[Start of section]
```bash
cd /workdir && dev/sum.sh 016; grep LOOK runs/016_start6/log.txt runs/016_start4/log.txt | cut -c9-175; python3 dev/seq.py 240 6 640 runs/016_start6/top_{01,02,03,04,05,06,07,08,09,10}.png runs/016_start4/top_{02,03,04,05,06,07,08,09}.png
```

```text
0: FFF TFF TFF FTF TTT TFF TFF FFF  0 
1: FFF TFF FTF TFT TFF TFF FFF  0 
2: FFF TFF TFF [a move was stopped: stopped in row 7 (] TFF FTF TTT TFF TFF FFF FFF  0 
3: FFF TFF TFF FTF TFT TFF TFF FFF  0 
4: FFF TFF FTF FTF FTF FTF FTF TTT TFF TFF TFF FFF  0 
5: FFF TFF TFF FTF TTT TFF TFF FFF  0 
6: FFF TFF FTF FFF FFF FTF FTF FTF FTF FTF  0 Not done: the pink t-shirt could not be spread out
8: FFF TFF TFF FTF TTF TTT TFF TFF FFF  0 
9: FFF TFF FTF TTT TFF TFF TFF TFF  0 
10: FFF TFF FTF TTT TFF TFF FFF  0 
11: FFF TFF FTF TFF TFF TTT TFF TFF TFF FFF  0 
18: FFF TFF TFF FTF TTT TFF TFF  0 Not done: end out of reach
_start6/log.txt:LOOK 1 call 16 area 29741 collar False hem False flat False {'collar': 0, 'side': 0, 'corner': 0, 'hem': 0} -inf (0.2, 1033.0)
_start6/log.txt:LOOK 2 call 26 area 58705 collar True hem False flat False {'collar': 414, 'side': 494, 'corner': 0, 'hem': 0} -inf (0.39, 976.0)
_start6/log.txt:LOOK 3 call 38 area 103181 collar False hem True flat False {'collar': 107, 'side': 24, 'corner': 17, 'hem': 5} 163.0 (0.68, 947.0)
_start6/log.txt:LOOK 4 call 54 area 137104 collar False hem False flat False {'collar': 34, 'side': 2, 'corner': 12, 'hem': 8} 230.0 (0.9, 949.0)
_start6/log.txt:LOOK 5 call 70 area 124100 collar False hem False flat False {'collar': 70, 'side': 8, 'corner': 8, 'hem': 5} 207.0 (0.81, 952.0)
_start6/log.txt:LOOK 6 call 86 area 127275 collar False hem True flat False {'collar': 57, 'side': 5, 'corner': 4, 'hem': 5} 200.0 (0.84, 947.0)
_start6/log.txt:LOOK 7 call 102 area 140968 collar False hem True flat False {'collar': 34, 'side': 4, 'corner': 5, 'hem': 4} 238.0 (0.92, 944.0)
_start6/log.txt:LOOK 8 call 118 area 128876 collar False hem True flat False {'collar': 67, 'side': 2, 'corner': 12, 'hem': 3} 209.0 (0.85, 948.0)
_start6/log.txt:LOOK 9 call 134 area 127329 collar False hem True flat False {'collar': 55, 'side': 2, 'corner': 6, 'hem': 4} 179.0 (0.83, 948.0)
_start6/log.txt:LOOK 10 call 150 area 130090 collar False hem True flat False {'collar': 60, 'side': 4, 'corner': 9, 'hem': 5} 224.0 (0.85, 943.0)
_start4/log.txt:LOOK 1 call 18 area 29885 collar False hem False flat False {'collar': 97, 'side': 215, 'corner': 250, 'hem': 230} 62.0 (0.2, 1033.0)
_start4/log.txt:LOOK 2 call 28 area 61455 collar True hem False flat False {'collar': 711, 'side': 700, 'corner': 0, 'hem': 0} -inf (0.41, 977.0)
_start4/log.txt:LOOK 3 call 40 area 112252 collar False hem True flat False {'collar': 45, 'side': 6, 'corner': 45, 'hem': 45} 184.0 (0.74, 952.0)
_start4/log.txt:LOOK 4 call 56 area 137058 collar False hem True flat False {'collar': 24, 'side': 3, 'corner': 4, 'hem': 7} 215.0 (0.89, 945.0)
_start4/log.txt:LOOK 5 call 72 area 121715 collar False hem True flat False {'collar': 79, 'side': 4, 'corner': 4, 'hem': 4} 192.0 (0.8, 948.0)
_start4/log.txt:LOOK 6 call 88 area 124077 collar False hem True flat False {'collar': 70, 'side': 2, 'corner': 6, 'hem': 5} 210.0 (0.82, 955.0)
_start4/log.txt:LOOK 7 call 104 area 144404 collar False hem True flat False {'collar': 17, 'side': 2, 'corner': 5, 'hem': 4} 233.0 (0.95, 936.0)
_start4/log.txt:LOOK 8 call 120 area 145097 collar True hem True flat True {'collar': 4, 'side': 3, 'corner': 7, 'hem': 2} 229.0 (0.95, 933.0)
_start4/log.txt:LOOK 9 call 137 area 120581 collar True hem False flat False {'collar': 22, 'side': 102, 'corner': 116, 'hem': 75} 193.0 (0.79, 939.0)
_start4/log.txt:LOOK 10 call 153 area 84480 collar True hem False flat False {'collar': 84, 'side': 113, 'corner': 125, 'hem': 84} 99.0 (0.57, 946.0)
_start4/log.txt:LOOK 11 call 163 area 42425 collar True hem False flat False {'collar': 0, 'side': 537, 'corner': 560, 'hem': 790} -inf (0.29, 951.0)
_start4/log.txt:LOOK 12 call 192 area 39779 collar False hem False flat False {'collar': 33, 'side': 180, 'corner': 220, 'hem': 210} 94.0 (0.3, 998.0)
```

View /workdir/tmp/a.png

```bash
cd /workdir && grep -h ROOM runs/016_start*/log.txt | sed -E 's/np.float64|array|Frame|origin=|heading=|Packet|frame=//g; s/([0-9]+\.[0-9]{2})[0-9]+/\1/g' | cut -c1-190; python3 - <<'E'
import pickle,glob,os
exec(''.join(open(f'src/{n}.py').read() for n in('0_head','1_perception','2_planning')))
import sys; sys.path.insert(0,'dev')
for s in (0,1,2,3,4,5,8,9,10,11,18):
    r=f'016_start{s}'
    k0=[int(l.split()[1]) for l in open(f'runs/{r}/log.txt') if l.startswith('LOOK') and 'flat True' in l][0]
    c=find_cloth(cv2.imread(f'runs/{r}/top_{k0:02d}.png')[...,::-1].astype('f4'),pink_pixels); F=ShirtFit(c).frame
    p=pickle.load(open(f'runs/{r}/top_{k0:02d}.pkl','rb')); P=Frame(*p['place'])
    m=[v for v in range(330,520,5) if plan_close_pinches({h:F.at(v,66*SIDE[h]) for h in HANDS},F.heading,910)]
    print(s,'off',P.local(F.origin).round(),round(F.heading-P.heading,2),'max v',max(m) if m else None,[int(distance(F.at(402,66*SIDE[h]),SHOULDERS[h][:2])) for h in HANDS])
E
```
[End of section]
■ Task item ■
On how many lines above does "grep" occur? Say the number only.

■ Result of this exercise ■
2